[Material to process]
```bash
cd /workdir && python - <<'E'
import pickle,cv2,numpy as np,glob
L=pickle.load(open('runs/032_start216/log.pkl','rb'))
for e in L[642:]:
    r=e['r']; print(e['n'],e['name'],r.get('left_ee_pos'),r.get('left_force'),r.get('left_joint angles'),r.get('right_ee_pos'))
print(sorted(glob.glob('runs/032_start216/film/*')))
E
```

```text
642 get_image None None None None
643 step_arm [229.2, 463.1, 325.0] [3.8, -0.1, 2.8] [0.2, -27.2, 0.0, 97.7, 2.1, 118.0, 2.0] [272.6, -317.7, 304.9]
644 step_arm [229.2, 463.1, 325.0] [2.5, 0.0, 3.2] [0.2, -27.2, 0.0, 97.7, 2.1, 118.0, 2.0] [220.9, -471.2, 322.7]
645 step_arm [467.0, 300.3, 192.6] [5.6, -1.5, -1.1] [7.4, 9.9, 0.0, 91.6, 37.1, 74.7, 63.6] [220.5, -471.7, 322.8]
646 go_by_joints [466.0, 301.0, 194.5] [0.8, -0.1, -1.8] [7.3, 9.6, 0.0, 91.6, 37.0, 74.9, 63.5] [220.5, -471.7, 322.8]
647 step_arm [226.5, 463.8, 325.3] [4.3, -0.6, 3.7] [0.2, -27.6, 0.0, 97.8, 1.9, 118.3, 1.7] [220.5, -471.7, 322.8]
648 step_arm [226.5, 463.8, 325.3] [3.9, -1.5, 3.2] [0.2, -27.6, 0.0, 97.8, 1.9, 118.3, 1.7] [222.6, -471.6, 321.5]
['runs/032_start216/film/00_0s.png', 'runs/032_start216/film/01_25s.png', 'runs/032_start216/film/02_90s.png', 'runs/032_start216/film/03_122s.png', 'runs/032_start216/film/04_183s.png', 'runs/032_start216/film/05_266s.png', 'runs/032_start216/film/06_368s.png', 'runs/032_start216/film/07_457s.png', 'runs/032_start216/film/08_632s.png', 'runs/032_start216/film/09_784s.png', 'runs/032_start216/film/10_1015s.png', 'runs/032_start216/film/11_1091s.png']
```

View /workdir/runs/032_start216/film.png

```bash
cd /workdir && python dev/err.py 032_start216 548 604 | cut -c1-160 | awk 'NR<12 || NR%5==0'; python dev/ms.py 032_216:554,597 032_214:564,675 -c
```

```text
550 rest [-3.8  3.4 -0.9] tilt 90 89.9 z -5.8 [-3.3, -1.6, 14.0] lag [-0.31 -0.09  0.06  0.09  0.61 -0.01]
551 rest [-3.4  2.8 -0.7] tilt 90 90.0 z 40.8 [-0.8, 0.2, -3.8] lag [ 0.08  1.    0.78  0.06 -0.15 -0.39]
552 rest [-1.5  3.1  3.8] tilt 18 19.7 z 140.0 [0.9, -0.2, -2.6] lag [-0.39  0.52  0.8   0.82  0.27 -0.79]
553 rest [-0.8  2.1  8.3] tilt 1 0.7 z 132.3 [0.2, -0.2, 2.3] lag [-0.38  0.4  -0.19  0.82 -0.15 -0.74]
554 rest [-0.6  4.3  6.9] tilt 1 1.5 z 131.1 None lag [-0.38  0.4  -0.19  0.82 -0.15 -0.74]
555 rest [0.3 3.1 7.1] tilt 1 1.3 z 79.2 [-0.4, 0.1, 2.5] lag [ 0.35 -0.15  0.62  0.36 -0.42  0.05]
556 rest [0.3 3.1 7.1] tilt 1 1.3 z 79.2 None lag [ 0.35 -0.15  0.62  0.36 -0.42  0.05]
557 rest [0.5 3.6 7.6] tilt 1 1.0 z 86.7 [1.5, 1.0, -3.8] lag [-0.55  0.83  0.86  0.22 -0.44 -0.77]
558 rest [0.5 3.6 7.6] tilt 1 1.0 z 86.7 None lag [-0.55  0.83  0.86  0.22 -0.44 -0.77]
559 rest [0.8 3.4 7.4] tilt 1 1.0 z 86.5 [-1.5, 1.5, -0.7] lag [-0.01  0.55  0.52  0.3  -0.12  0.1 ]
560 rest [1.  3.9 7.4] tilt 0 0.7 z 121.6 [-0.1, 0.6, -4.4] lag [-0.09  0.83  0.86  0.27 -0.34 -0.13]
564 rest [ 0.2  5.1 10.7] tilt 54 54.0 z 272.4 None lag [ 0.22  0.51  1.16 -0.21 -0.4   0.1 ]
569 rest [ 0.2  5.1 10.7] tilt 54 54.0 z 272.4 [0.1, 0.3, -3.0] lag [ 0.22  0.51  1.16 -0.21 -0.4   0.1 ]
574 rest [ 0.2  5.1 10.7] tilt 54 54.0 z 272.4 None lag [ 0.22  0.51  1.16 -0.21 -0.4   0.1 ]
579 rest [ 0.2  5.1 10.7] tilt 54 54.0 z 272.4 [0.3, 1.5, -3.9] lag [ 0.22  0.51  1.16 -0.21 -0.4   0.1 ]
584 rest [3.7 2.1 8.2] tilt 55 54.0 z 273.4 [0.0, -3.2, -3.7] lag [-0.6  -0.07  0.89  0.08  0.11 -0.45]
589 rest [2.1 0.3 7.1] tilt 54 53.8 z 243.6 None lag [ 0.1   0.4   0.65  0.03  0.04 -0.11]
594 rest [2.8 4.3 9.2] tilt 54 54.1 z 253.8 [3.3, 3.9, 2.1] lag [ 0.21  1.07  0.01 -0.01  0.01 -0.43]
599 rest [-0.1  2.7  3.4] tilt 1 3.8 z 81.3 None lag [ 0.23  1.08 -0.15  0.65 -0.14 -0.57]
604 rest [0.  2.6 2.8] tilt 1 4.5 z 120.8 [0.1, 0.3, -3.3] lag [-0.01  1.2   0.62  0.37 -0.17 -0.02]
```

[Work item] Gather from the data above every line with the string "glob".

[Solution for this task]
import pickle,cv2,numpy as np,glob
print(sorted(glob.glob('runs/032_start216/film/*')))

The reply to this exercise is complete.